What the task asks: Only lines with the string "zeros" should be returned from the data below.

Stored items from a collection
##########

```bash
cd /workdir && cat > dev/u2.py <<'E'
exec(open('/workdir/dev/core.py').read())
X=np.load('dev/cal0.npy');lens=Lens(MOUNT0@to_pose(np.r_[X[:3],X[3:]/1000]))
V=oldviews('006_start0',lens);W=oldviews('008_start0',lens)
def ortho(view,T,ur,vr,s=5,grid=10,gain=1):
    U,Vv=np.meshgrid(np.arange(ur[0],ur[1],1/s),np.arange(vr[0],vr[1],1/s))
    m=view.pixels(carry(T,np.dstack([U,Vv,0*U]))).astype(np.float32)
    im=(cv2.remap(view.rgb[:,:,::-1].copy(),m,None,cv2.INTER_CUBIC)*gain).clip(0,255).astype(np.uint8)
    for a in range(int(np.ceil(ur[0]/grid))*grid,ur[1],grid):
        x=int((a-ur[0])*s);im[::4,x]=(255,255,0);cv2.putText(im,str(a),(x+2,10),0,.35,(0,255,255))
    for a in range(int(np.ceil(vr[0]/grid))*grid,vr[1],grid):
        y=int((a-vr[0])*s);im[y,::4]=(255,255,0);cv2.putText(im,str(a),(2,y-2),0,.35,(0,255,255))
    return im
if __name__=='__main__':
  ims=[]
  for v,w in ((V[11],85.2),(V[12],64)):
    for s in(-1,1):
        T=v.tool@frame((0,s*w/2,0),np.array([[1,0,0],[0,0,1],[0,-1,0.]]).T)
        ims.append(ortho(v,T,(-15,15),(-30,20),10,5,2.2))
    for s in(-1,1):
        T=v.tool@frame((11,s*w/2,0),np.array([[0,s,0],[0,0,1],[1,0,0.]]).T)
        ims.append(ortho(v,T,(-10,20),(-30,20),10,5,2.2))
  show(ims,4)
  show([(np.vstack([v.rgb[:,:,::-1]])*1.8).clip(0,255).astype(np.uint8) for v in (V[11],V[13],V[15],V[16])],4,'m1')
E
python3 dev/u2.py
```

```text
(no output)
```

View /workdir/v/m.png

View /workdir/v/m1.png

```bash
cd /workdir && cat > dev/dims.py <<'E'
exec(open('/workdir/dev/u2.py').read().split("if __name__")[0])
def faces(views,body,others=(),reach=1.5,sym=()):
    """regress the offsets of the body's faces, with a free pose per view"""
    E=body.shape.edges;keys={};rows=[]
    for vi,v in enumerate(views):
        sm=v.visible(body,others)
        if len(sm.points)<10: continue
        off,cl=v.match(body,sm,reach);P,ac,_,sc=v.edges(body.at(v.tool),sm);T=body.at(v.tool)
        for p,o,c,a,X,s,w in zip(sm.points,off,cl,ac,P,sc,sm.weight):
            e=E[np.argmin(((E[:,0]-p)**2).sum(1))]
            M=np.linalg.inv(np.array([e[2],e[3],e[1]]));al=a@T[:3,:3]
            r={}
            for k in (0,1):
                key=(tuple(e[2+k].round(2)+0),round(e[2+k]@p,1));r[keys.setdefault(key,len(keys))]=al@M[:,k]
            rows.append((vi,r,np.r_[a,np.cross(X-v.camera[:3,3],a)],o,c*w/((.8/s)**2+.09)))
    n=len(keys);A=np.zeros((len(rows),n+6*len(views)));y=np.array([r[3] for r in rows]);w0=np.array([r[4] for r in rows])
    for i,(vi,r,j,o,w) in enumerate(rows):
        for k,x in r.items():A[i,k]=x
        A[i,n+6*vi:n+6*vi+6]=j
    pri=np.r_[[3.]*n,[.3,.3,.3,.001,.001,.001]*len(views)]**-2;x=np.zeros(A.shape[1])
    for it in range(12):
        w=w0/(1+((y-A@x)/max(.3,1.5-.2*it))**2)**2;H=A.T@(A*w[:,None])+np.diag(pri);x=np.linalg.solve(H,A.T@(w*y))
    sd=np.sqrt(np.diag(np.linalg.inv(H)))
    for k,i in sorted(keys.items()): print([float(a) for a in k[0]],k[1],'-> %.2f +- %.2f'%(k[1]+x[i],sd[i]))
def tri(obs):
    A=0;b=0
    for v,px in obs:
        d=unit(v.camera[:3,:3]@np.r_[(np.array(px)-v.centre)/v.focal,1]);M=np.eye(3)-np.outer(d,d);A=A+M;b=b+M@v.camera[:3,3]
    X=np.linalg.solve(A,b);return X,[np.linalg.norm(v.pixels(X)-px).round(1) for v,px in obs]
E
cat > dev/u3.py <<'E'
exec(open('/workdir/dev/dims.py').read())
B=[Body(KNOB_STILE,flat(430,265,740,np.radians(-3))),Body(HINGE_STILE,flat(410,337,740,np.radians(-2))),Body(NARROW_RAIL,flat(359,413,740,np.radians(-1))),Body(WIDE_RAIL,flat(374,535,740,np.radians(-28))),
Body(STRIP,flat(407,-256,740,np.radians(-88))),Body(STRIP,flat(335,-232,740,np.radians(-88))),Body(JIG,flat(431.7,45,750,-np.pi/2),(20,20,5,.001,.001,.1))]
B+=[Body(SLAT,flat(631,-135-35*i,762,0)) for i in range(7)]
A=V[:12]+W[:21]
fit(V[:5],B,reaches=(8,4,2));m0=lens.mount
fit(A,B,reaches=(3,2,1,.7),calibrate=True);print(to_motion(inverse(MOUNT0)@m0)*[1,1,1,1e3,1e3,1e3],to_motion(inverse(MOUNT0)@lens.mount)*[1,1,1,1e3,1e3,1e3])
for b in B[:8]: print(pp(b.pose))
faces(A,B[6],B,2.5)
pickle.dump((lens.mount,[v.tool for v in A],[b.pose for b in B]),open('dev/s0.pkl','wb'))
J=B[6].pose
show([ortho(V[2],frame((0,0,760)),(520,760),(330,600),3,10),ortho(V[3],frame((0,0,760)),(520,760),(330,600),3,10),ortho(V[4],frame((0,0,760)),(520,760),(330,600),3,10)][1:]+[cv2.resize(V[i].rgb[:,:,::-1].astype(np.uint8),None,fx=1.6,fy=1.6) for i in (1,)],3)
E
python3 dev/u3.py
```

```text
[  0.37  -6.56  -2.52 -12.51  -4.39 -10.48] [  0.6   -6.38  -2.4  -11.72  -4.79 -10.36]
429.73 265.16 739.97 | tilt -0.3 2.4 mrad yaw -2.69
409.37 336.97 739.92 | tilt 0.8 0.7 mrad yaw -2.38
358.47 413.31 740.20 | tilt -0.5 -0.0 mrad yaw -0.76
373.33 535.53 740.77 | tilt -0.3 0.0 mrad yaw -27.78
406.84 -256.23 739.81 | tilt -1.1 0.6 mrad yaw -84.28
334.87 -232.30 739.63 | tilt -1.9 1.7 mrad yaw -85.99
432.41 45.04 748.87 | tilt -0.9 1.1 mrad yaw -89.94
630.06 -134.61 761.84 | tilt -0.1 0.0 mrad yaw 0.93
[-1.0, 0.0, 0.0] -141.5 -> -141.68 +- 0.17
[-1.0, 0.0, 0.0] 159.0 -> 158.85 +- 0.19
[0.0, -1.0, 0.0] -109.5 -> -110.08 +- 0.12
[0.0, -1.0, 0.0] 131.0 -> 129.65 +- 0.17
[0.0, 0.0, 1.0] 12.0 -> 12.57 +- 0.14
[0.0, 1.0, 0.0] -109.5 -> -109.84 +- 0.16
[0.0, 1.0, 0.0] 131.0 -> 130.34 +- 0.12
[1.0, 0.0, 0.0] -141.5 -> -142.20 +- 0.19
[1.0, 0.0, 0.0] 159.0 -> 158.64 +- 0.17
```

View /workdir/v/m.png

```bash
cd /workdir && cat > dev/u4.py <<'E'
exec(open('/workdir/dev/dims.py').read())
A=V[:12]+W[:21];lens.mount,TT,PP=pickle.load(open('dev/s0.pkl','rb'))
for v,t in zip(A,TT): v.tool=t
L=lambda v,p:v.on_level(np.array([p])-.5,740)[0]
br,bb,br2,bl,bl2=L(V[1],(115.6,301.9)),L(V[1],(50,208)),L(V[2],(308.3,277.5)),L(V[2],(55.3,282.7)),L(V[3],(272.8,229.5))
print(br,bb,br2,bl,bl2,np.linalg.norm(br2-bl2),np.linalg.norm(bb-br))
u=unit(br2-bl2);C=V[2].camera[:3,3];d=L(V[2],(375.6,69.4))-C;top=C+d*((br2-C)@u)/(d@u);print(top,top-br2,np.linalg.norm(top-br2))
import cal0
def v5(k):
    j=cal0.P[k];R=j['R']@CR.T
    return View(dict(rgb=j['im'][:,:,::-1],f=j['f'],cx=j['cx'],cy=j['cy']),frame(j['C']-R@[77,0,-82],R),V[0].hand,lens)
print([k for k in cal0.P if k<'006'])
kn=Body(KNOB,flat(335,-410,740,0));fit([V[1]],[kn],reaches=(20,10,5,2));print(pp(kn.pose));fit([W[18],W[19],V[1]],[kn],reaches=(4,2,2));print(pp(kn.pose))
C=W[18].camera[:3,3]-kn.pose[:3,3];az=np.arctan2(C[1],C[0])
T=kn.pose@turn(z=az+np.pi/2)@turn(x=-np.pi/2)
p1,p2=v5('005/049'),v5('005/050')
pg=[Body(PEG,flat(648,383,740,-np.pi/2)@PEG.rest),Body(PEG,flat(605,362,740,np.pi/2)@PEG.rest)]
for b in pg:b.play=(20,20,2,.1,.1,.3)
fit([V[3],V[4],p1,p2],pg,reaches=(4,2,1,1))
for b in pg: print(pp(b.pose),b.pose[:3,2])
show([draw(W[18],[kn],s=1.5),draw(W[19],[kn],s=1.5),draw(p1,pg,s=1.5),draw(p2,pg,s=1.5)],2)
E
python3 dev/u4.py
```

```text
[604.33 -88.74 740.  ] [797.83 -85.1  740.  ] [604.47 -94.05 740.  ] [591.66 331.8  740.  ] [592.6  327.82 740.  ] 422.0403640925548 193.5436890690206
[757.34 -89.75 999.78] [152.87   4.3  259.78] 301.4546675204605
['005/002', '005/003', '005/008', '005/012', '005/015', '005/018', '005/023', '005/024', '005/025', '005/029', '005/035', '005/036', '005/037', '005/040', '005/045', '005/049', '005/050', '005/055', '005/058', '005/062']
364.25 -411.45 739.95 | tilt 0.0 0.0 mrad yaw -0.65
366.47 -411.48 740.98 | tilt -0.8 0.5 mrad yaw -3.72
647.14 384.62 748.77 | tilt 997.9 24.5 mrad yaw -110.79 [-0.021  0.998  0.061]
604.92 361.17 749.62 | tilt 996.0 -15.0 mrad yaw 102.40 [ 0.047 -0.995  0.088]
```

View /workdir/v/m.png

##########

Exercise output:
    n=len(keys);A=np.zeros((len(rows),n+6*len(views)));y=np.array([r[3] for r in rows]);w0=np.array([r[4] for r in rows])
    pri=np.r_[[3.]*n,[.3,.3,.3,.001,.001,.001]*len(views)]**-2;x=np.zeros(A.shape[1])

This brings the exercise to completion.